Daniel Evans, chair of the Association of Independent Inventory Clerks, says cleaning companies play a vital role when it comes to the handover from tenancy to tenancy, and for landlords suffering voids.

But he warns that too many cleaning companies are failing, and this was made worse by the pandemic and Brexit. 

“The first real impact came from the lockdowns implemented in the UK, which resulted in many households cancelling their cleaning services to minimise the risk of infection to both themselves and the cleaners – and agencies doing the same. Due to these cancellations, many cleaning companies experienced a sharp drop in April 2020, with figures showing an estimated 60 per cent decrease in revenue within that sector.”

He says that existing, long-established companies have also struggled to remain afloat in recent years, although the full reopening of the economy is starting to shift things the other way. 

Brexit has also played its part, reducing the number of cleaning professionals – many from mainland Europe – with not enough of a recruitment drive to back this up.

“The decline in cleaners was always going to be an inevitable consequence of Brexit and the changes to immigration rules” Evans says. 

“But the government seems to who have done little about this. Cleaning is all too often seen as low-skilled work, but it’s actually the opposite of that. Cleaning done really well is a skill that not every one can do – it’s why professional cleaning companies exist in the first place. They should be celebrated, not demeaned.”

He added: “Brexit and Covid haven’t helped, and neither will the cost-of-living crisis, which could see more landlords and letting agencies tighten their belts and start to see cleaning as a luxury, when frankly it is a necessity for the smooth running of the sector.”

 

Evans says the recovery and ongoing success of good, reliable cleaning firms is desperately needed if the private rental sector is to continue with its upwards growth.

“If there aren’t companies there to help thoroughly clean homes in between tenancies, that causes issues with hold-ups, delayed inventories, unhappy tenants, etc. Equally, homes that are left empty for a period of time – and not cleaned on a regular basis – can quickly lose their appeal and landlords will simply find it increasingly difficult to fill their homes with tenants.”

More broadly, Evans comments: “Homes need to be cleaned to a very high standard after a tenancy, no matter how well the tenant has kept the place.

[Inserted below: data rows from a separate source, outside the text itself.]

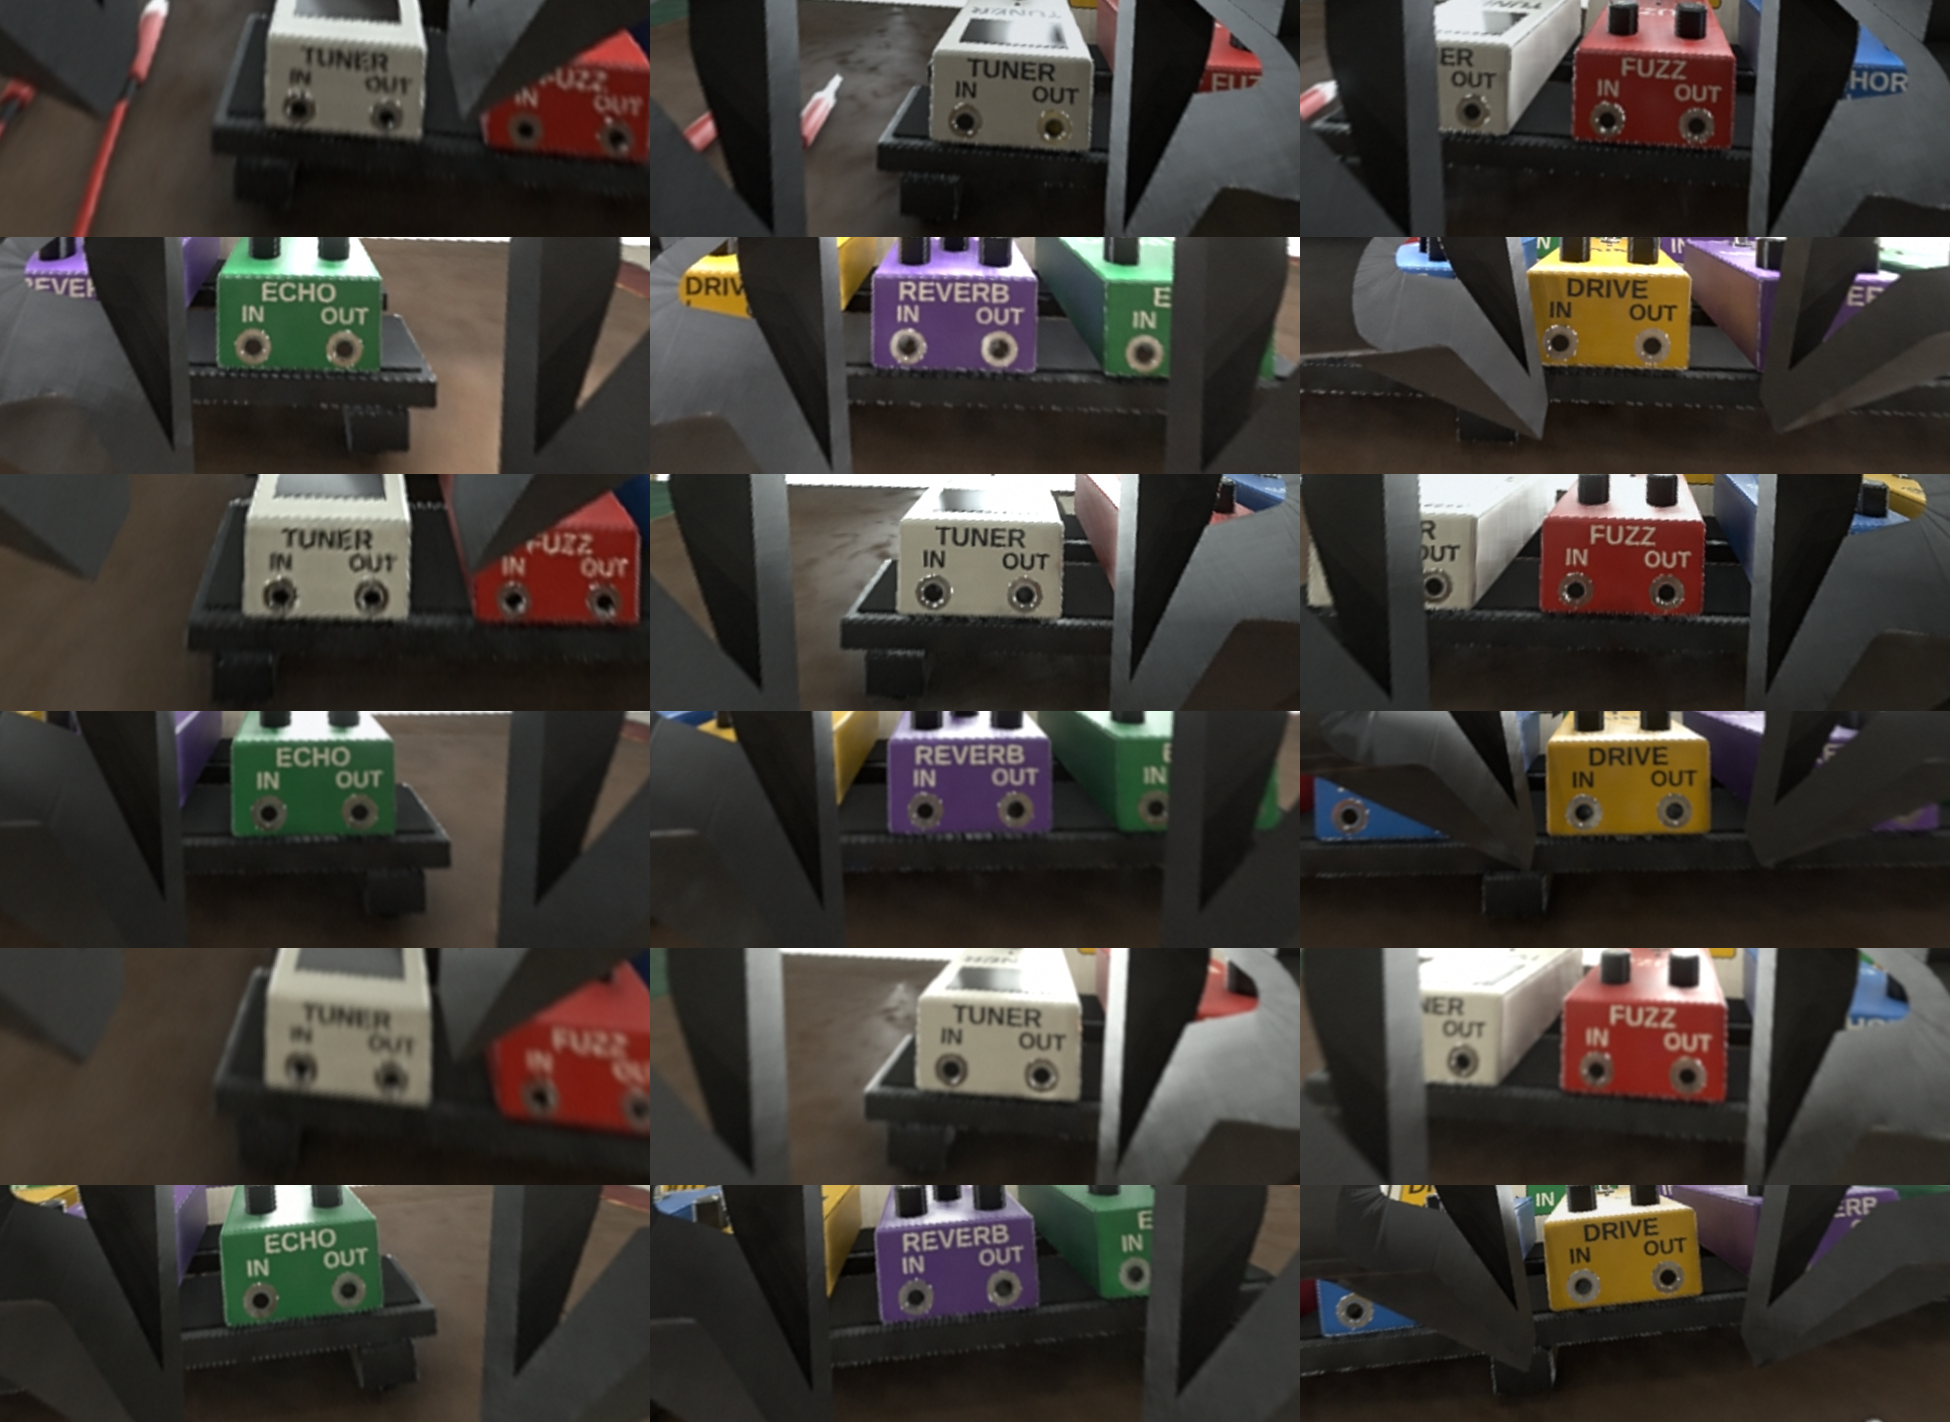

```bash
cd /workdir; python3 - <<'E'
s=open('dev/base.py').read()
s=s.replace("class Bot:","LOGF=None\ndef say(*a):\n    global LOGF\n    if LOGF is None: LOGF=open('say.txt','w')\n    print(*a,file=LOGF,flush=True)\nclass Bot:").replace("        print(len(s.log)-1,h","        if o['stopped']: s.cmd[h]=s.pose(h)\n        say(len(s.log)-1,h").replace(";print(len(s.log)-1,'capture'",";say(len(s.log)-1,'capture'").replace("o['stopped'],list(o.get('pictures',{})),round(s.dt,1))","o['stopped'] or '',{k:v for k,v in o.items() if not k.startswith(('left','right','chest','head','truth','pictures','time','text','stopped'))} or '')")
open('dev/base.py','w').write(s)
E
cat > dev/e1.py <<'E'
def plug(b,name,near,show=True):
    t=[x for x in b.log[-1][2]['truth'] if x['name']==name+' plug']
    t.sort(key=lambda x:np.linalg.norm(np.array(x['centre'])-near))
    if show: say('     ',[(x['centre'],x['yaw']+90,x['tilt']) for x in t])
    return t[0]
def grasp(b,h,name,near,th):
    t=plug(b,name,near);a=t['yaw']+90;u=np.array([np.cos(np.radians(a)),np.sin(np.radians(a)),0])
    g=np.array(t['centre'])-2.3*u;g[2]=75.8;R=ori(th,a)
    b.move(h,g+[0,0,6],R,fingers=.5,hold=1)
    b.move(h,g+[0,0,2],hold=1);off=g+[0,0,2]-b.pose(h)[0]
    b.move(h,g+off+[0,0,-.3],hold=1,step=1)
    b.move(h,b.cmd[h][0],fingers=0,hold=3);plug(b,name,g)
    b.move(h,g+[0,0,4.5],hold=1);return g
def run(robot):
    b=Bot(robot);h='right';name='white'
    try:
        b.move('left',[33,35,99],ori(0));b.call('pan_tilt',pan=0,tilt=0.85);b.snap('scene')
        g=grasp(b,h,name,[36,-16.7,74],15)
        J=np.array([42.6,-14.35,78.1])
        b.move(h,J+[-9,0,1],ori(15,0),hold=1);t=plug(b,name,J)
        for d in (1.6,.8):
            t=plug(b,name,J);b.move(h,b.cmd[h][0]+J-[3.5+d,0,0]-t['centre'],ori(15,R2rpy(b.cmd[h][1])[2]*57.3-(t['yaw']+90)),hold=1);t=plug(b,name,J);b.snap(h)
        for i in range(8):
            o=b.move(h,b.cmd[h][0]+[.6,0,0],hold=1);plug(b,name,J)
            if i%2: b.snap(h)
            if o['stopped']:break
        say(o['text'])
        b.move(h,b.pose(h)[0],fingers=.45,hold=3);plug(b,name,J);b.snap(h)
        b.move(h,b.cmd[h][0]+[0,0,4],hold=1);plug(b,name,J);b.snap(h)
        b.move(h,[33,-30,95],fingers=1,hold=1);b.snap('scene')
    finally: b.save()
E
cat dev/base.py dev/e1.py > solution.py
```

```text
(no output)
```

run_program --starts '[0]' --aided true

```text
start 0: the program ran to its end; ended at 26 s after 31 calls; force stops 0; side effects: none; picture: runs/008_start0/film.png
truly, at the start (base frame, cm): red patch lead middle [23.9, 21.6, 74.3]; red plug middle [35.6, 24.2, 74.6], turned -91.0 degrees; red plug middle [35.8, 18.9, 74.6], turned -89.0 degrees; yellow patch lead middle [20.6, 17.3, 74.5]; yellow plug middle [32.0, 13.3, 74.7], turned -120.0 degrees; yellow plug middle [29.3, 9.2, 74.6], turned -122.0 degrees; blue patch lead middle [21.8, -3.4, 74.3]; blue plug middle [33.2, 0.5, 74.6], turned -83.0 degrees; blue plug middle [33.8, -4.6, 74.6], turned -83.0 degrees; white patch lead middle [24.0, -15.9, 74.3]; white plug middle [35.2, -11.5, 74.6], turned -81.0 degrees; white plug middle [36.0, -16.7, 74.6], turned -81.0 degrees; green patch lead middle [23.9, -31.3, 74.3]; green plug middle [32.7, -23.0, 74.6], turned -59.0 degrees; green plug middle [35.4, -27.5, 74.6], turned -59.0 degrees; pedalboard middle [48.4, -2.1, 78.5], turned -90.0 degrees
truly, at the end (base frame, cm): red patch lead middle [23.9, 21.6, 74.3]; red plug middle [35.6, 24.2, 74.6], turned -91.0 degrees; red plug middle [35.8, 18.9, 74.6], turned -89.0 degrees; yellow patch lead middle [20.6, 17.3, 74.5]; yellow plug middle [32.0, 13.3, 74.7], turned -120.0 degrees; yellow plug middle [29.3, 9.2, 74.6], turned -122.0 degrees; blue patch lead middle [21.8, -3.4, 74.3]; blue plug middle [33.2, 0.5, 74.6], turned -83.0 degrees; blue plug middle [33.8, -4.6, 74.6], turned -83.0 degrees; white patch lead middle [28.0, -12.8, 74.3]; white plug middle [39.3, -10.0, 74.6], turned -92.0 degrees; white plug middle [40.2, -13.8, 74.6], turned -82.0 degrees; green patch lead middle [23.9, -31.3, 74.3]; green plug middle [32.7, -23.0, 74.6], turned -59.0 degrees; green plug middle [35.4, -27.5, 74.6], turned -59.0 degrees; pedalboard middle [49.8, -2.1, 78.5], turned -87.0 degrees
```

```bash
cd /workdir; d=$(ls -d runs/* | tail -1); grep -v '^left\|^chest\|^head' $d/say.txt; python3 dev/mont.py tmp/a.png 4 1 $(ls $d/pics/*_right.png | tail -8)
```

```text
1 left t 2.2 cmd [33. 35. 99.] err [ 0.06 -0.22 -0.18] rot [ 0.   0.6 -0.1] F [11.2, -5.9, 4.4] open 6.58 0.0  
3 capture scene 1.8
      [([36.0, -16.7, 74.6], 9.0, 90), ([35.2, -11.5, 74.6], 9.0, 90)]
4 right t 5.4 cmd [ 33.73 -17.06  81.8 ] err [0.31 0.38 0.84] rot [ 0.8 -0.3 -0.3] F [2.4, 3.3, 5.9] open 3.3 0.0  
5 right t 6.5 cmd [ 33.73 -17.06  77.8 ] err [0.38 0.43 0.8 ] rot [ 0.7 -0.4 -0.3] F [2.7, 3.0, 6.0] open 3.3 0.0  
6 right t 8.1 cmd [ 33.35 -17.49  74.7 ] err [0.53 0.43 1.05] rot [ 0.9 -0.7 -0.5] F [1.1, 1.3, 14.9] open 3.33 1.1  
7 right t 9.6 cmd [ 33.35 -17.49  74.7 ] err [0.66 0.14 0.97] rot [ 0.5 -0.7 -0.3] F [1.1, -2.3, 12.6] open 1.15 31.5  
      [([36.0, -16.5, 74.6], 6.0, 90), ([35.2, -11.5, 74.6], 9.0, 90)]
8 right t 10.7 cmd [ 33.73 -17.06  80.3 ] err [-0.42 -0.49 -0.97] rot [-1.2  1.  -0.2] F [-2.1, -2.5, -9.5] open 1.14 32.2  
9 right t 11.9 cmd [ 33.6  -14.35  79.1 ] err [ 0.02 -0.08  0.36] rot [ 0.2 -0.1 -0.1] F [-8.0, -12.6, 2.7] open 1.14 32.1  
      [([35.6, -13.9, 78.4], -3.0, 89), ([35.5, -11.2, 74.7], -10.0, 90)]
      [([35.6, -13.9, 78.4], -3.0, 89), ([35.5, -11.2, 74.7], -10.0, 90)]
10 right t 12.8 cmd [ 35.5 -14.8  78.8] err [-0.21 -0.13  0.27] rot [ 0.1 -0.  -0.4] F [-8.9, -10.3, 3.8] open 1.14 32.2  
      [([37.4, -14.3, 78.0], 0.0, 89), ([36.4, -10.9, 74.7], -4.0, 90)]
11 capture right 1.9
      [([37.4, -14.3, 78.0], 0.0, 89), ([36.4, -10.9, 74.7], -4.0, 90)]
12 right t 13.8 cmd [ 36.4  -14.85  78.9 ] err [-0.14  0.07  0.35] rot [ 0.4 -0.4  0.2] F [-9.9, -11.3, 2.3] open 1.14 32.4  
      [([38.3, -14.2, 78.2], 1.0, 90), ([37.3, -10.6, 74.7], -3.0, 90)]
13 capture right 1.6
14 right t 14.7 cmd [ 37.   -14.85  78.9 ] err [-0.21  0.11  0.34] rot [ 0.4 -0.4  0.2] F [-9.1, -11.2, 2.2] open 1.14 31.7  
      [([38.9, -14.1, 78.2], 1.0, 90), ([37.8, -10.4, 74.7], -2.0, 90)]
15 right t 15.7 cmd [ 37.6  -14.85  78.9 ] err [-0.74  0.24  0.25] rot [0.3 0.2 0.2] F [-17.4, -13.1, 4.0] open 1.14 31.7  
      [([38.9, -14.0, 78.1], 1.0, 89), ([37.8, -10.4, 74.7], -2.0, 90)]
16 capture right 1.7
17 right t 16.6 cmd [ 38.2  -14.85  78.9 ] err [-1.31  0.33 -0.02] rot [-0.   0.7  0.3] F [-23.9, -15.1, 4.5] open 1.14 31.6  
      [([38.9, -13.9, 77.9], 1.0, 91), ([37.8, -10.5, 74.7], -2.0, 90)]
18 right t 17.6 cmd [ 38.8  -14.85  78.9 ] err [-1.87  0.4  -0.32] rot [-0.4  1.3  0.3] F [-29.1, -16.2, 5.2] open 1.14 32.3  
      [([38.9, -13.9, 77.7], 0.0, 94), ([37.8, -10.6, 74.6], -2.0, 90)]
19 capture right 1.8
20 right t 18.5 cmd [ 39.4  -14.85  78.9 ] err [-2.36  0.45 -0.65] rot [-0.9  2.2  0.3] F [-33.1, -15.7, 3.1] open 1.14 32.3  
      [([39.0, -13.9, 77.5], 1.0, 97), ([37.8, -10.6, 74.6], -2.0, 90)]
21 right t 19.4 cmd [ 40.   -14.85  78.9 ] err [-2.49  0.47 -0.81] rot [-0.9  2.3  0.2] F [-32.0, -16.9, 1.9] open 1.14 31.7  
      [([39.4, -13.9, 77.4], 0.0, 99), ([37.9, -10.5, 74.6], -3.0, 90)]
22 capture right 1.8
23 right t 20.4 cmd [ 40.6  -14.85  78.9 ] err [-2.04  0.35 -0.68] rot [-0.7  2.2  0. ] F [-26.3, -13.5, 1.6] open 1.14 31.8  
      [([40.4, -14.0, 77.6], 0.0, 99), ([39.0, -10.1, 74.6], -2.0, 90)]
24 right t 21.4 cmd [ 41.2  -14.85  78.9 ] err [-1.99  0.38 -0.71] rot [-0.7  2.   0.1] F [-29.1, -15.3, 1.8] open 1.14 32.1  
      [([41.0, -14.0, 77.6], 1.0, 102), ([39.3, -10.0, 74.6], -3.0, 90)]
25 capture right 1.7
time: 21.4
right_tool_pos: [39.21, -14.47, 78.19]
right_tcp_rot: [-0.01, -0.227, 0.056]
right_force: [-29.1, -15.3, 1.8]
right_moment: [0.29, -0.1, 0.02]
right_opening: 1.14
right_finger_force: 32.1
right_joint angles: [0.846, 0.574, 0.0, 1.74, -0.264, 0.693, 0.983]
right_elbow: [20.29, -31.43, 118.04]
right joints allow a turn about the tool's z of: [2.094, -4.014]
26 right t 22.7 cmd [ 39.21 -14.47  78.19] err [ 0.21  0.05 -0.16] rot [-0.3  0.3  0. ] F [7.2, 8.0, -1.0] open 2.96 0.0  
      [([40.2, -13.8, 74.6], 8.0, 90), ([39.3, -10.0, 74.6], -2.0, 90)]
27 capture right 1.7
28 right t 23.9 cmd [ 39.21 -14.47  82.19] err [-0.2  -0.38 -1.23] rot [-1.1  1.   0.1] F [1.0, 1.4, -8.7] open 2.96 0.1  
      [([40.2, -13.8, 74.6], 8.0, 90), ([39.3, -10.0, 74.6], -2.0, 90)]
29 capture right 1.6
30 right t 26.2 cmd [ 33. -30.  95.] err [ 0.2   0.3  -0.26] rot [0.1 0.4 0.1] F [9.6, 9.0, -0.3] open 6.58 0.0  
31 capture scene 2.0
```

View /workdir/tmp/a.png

There will always be those little things that the eye can’t see, that the cleaner will. Plus, of course, there will unfortunately be some rental properties which are left in a less than brilliant state, in which case cleaning companies become worth their weight in gold.”

He adds: “Equally, cleaning companies will play a key role after evictions for, say, anti-social behaviour, where it’s highly likely the home will have been left in a bad way. And they have an important job to do during landlord void periods in keeping a home up to scratch so a landlord has a better chance of letting the home out quickly.”